ST. GEORGE — Design of Intermountain Healthcare’s Dixie Regional Medical Center expansion is underway as architects and Dixie Regional officials work to make the vision of doubling the size of the medical center a reality.
Steven Caplin, chairman of the DRMC governing board, said in an interview last week that the size and budget for the project are still fluid, but planners expect to meet a mid-2016 deadline for presenting the project for approval by the Intermountain board.

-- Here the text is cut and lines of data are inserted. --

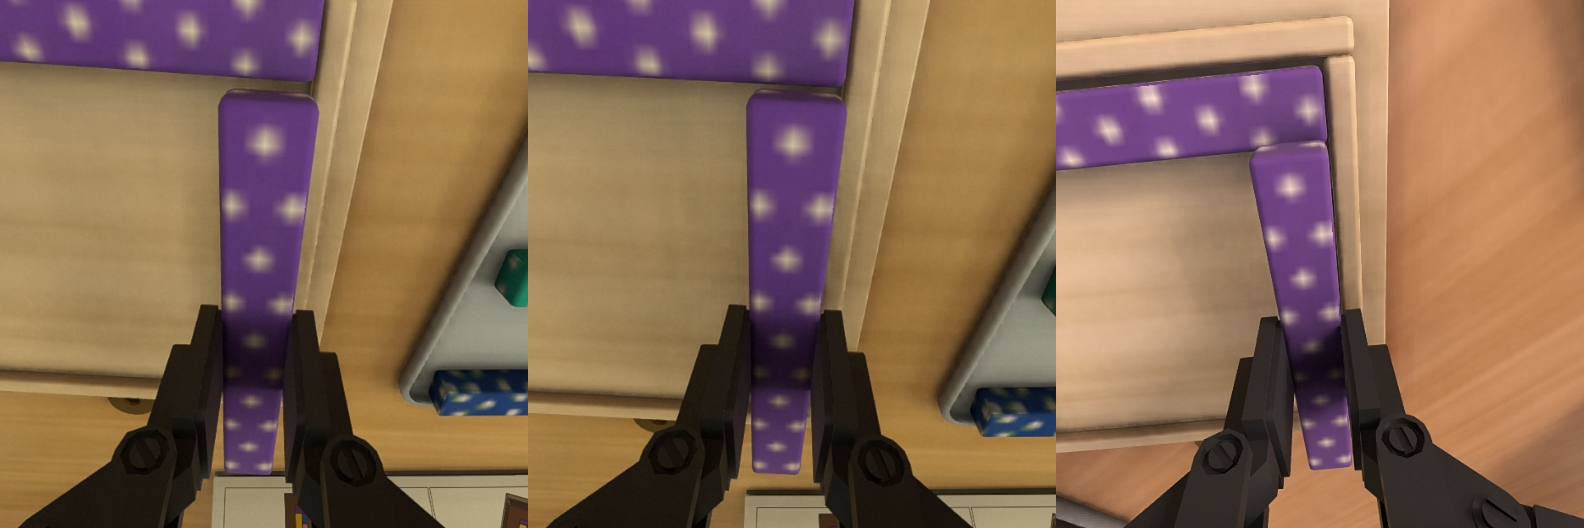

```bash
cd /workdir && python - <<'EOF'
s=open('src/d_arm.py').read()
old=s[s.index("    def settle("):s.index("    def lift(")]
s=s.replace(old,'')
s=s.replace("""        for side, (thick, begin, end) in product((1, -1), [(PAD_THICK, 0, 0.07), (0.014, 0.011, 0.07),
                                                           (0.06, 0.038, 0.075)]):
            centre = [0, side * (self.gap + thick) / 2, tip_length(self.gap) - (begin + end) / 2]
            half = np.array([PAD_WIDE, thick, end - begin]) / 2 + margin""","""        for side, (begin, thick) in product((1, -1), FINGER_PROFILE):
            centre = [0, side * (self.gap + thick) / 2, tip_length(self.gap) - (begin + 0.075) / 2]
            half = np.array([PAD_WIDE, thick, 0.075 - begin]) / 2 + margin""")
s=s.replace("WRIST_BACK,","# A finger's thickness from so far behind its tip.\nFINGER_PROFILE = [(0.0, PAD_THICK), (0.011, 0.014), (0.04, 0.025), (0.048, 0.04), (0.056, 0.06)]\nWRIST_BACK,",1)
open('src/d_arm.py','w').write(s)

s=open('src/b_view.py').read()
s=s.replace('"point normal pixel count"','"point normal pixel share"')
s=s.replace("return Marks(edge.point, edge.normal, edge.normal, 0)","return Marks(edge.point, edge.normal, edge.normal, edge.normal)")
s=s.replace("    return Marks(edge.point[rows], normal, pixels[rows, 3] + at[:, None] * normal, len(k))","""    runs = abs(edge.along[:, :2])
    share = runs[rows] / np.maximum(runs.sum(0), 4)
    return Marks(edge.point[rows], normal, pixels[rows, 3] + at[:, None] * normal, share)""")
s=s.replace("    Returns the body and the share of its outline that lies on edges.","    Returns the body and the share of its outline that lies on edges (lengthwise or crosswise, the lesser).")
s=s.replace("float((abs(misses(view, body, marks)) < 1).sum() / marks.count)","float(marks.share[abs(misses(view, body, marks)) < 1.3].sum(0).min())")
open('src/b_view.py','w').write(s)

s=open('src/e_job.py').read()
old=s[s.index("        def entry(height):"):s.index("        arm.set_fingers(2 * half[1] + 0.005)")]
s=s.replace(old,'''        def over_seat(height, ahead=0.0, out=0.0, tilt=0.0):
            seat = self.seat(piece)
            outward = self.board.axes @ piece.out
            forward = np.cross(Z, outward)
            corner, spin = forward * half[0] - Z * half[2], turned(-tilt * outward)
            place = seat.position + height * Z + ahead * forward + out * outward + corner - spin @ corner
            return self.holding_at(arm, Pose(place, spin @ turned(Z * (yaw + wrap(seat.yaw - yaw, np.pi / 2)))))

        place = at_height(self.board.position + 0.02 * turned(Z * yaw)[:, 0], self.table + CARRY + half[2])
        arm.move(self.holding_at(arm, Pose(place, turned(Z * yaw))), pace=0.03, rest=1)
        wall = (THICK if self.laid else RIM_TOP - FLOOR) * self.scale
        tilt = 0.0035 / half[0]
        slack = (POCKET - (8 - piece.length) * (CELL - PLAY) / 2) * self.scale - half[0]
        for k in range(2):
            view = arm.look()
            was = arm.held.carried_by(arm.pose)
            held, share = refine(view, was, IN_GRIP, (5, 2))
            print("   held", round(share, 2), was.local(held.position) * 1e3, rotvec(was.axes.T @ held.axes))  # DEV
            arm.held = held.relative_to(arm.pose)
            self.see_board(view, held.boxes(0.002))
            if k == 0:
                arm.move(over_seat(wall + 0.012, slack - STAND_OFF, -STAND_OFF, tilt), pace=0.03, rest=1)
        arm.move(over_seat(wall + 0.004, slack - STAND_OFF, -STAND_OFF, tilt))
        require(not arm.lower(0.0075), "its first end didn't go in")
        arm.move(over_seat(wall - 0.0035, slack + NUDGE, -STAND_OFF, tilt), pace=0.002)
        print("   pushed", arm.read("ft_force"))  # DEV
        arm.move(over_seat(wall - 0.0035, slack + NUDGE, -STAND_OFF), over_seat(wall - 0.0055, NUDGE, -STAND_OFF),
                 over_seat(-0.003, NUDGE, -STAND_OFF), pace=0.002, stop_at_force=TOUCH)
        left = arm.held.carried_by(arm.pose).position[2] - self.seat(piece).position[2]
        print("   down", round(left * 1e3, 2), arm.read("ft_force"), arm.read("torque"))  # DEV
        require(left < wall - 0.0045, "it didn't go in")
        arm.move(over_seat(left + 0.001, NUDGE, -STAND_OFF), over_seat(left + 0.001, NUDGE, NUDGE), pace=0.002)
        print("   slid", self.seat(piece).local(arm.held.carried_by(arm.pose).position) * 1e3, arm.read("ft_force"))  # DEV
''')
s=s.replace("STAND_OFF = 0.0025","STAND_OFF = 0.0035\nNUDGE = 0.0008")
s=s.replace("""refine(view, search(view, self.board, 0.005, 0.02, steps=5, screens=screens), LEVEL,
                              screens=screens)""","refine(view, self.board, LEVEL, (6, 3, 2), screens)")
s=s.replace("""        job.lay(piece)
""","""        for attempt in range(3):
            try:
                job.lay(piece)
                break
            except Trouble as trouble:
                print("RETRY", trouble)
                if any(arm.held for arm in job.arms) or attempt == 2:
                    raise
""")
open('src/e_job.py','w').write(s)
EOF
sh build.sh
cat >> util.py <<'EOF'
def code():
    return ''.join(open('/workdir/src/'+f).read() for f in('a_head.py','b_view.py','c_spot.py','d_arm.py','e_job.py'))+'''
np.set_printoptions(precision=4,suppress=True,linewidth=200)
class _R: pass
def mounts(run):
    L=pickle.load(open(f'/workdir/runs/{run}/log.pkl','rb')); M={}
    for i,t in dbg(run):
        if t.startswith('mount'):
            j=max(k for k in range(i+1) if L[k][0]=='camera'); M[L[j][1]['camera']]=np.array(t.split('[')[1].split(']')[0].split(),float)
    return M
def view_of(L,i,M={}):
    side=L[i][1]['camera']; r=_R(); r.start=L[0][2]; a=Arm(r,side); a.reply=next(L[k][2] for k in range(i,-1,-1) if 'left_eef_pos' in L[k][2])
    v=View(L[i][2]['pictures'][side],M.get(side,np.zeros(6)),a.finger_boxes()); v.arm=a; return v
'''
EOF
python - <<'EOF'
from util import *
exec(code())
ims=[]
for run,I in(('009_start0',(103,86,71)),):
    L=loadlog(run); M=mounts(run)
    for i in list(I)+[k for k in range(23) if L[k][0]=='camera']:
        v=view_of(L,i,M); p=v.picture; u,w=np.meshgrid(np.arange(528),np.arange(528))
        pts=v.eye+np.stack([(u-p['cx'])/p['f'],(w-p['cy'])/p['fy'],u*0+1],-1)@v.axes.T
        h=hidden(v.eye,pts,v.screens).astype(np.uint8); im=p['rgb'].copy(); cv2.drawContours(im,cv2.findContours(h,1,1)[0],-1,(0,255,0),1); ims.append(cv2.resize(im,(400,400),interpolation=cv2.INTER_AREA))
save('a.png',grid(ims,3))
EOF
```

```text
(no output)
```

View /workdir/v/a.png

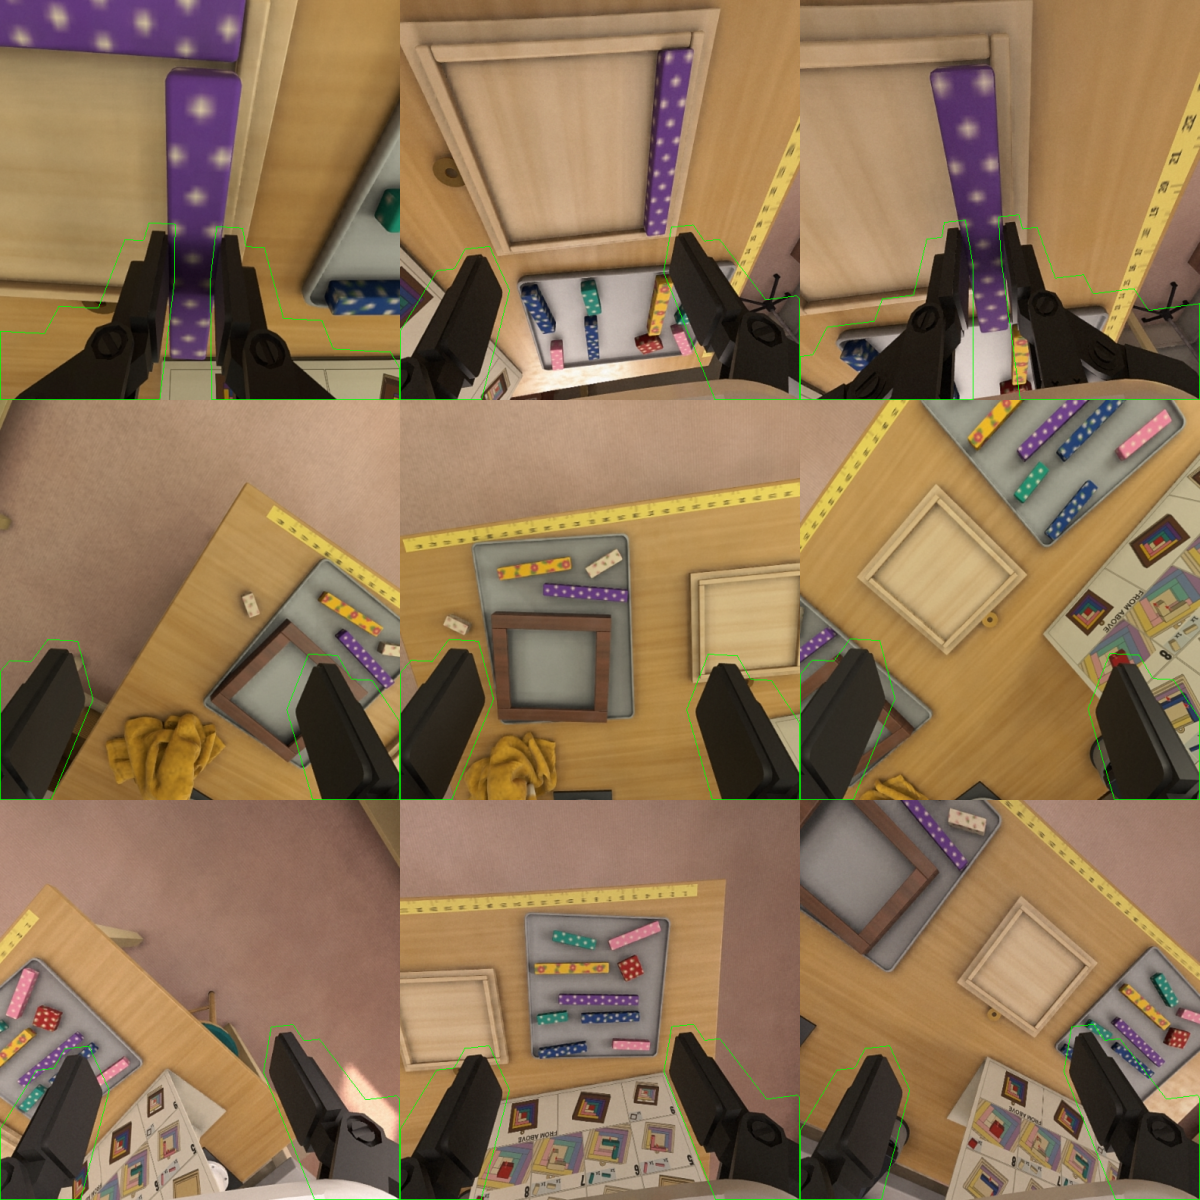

The project budget has grown from about $180 million to a now-projected $220 million for expansion of the River Road hospital campus. Planning for an $80 million cancer research and treatment facility is also underway.
“The intent of the new (cancer research) building is to support a certain amount of research related to this advanced genomics cancer treatment,” Caplin said, “and the conventional cancer treatment that’s already offered here in our community.”
The specialized center will complement the new Precision Genomics Laboratory that opened a year ago.
The size of the research facility is yet to be determined but is likely to have a minimum of 80,000-100,000 square feet.
The main project will likely add an additional 400,000 square feet to the medical center and will allow for relocation of other programs housed off-site.
“That expansion project does allow for the consolidation of all the clinical programs that are currently housed at our 400 East campus onto the main River Road campus,” Caplin said.
Those programs include women’s and children’s services, acute rehabilitation and behavioral medicine.
The expansion will include an increase in the number of patient beds and the addition of a patient observation unit. A significant investment in sophisticated new imaging equipment will also be made.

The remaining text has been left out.